Monday, May 30, 2011

Out of Sight, Out of Mind

After her hip surgery and during the nearly three weeks that Frances was in the hospital and the rehabilitation facility I was home alone. There were several things that I had to remember. Turn off the stove, turn down the heat at night, lock the doors and, when I left the house, take the cell phone. I often forget to take it. To help me remember I moved it from its usual place to one where I would be sure to see it. With me the old cliche is true: out of sight, out of mind.

All too often a great natural disaster occurs, like hurricane Katrina, the Haiti earthquake, or the Japan earthquake and tsunami. For a time our national media keeps it before us. Right now our attention is focused on Joplin. But, as time goes by, the media turn to other events. Not everyone forgets, but with many of us it is true: out of sight, out of mind.

If you come to church from West 11th as I do, you turn at the corner on Bertleson where a drunken driver killed several people a few years ago. It was a terrible tragedy and for a long time flower memorials were placed there to remind us. Some are still there but not as many and not as obvious. Usually I don't see them and consequently I don't remember. Out of sight, out of mind.

In 1984 Frances and I had the privilege of visiting St Michael's Cathedral in Coventry, England. The Cathedral is a magnificent, modern building. On the front is a sculpture of St Michael defeating the devil. As you walk into the building from either side you cannot help but see the ruins of the original building that was destroyed by bombs in World War Two. They have left the shell of the original building for all to see. Also, once inside the Cathedral a glass wall with inscribed figures of historical Christians allows you to see the ruins.

As you stand in the ruins your eye is drawn to the charred, ugly cross behind the altar. Someone picked through the rubble of the bombed out ruins and used some blackened pieces of wood to form a crude cross. The bombing occurred on Nov 14, 1943. Only six months later, on Christmas day, the BBC invited Provost Howard to lead a Christmas broadcast from the ruins of the Cathedral. In his message he said, "With Christ born in our hearts today, we are trying, hard as it may be, to banish all thoughts of revenge ... We are going to try to make a kinder, simpler, a more Christ-child-like sort of world in the days beyond this strife."

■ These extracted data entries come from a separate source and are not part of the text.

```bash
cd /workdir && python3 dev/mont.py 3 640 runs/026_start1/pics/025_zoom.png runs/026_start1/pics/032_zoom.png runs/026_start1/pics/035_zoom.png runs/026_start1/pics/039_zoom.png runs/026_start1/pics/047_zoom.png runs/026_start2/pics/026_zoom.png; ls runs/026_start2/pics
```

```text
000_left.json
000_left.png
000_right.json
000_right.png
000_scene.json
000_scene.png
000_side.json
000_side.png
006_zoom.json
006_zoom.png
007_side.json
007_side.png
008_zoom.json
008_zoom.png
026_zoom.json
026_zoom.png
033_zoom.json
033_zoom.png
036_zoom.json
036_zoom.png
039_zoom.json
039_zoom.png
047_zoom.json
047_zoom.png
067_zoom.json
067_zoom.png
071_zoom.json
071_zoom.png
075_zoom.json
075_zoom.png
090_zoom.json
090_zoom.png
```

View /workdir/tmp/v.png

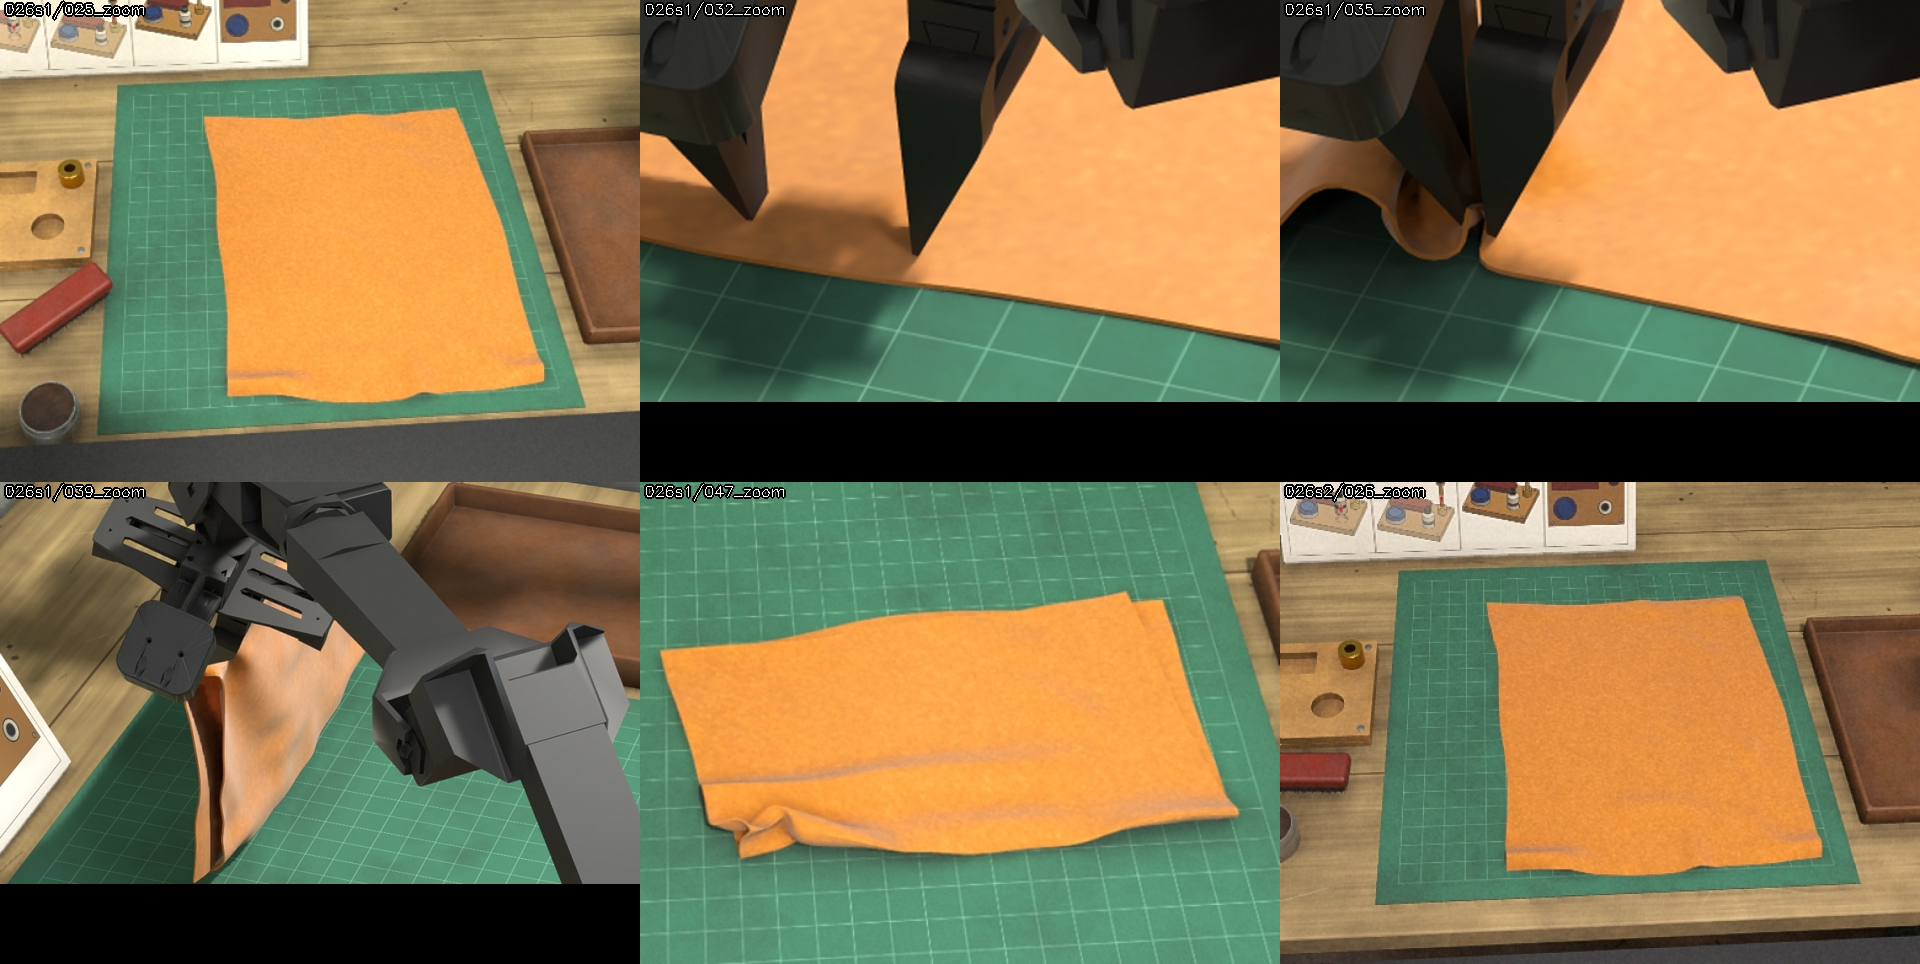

After the war, as an act of reconciliation the German people collected offerings and paid for the windows in the new Cathedral. Also, a reconciliation statue, titled "Forgiveness", was placed within the ruins. All of these, the new Cathedral, the ruins, the statue and the cross, are visible reminders of the reconciliation found in Christ. We need such visual reminders because it is certainly true -- if it's out of sight, its out of mind.

And so it is with these simple elements, a table that says, "do this in remembrance of me," a piece of bread, a cup of grape juice, the words, "this is my body," and "this is my blood of the covenant." All of this, so simple and yet so important, keep alive and fresh our memory of the sacrifice of Christ on our behalf.